Residual water content = 0.5 % HpO

Residual alkalinity «0.32 % KOH

Residual content of alkylene oxide = 0.2 % PO

and 40 g of KOH (solid) are placed in a 4 l three-necked flask with reflux condenser and stirrer and stirred for 1 hour at 110 ⁰ G, while constantly purging with nitrogen.

The result is a highly viscous, partially anpropoxyliertes starter substance mixture, which is brought under a nitrogen atmosphere in a 10 1 reactor to a reaction temperature of 125 ⁰ C.

Within 2 hours 2 1 of ethylene oxide and after a short stabilization phase in a period of 3 hours 2 1 propylene oxide is metered. The reaction mixture is kept at a temperature of 120 to 130 ⁰ C and the pressure up to 0.55 MPa.

Subsequently, the polyether alcohol is neutralized with aqueous hydrochloric acid. The volatile constituents, in particular water, are removed by means of nitrogen stripping and the KCl formed is filtered off through a pressure filter

 The result is a polyether alcohol with the following characteristics:

Hydroxyl number 515 mg KOH / g

Acid number <tO, 1 mg KOH / g

Water content = ^ 0.1 % ·

Viscosity ш 17 300 m Pas

Implementation Example β

2 kg of highly viscous hydroxyethylglucoside with a residual content of ethylene glycol of <1%, 1 kg of alkaline crude polyether alcohol with the following parameters:

Residual water content = 0.3 % HpO residual alkalinity = 0.4 % KOH

Residual content of alkylene oxide = 0.4% PO

and 50 g of KOH (solid) are placed in a 4 1 flask, purged with nitrogen, brought to a mixing temperature of 120 ⁰ C and stirred for 1 hour at this temperature. The starting substance mixture thus obtained is introduced into a 10 1 autoclave, brought to a reaction temperature of 130 ⁰ C and

added within 5 hours with 5 kg of propylene oxide. The reaction mixture is maintained at a temperature of 120 ⁰ C to 130 ⁰ C and at a pressure up to 0.6 MPa. After cooling to 80 ⁰ C, the alkaline polymer is usually neutralized with hydrochloric acid and separated from the volatiles and the salt.
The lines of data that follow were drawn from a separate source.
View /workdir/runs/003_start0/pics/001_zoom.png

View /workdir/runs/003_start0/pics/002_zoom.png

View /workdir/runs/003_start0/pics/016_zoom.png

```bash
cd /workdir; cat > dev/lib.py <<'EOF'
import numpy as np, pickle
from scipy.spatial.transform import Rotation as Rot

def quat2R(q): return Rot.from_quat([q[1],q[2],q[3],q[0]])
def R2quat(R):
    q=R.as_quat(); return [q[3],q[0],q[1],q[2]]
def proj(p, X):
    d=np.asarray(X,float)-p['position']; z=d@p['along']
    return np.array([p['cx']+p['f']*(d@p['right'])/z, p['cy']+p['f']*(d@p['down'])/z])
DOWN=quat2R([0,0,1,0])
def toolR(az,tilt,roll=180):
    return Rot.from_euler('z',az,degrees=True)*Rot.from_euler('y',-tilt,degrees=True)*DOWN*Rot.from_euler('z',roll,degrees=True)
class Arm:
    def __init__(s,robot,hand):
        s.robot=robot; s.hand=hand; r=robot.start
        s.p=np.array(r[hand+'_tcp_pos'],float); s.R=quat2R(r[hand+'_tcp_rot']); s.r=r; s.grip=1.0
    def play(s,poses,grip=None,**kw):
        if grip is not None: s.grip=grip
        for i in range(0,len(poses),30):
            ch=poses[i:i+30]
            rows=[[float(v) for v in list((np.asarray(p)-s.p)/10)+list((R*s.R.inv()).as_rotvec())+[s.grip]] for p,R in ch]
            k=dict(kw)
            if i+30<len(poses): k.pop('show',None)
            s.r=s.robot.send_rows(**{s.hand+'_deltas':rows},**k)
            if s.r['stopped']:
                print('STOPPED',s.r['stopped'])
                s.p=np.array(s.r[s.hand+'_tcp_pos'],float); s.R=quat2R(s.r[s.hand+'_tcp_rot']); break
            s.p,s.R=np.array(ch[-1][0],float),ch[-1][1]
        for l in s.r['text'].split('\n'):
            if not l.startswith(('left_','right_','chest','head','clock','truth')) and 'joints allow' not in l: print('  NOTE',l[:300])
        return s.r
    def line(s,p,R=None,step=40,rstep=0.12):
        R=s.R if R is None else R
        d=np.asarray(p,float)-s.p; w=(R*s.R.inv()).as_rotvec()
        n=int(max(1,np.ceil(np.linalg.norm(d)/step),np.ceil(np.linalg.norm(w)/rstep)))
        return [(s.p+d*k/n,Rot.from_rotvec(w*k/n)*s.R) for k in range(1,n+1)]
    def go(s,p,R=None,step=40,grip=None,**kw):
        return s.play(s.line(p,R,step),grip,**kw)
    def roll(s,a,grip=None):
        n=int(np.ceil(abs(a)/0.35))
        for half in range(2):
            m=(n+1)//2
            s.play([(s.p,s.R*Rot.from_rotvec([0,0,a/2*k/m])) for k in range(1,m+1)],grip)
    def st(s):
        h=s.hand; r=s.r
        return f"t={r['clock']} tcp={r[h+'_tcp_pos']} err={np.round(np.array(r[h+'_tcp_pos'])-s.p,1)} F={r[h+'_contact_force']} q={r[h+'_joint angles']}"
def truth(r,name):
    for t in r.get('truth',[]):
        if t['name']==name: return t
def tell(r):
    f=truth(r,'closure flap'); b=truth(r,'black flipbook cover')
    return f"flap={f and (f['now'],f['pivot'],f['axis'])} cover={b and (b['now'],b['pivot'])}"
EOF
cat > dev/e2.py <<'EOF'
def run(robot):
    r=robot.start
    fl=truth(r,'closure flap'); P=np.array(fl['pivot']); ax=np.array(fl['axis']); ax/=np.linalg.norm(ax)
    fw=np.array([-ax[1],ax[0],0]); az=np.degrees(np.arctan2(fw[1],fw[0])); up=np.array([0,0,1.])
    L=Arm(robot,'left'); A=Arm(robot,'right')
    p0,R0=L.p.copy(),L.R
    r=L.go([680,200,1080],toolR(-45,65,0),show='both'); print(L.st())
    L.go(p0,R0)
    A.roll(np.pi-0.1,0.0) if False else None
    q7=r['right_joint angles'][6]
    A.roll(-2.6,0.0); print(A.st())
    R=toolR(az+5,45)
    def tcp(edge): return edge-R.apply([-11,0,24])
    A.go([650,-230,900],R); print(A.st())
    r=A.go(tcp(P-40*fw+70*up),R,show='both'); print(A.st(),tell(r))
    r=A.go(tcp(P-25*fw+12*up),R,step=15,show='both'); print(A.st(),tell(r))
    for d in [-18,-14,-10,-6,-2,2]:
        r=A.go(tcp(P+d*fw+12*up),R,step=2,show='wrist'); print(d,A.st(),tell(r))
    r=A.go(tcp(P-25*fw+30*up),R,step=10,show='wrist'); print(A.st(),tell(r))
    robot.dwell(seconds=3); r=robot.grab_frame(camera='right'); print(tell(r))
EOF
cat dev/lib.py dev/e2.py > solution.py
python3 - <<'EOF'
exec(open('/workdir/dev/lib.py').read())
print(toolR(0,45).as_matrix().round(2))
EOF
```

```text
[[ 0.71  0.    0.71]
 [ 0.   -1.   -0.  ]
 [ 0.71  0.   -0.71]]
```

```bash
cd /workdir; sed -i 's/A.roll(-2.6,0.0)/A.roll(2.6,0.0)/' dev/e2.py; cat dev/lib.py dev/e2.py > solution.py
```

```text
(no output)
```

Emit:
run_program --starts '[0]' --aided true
The result is a P.olyetheralkohol with the following characteristics:

Hydroxyl number a 420 mg KOH / g

Acid number - с 0.1 mg KOH / g

Water content β < 0.1 %

Viscosity = 13 400 ra Pas

Claims (3)

Erfindunpsansprüche 1, Process for the preparation of polyether alcohols by reacting a starter substance mixture consisting of a solid or high viscosity starter, a polyether alcohol additive and a coinitiator, at temperatures of 100 ⁰ C to 120 ⁰ C in the presence of a basic catalyst with alkylene oxides, characterized in that Polyether alcohol additive a special alkaline crude polyether alcohol having a total alkalinity of 0.1 % KOH to 5.0 % KOH, a molecular weight of 300 to 1200, a functionality 7 3 "a residual content of at least 0.1% alkylene oxide and at least 0.1 % water, is used. 2 · Method according to item 1, characterized in that the total alkalinity in Rohpolyetheralkohol is preferably 0.1 % KOH to 1.0 % KOH. 3, method according to item 1, characterized in that between solid or highly viscous starting substance and the Rohpolyetheralkohol a mixing ratio of 10: 1 to 1: 1, preferably 5: 1 to 1: 1, consists.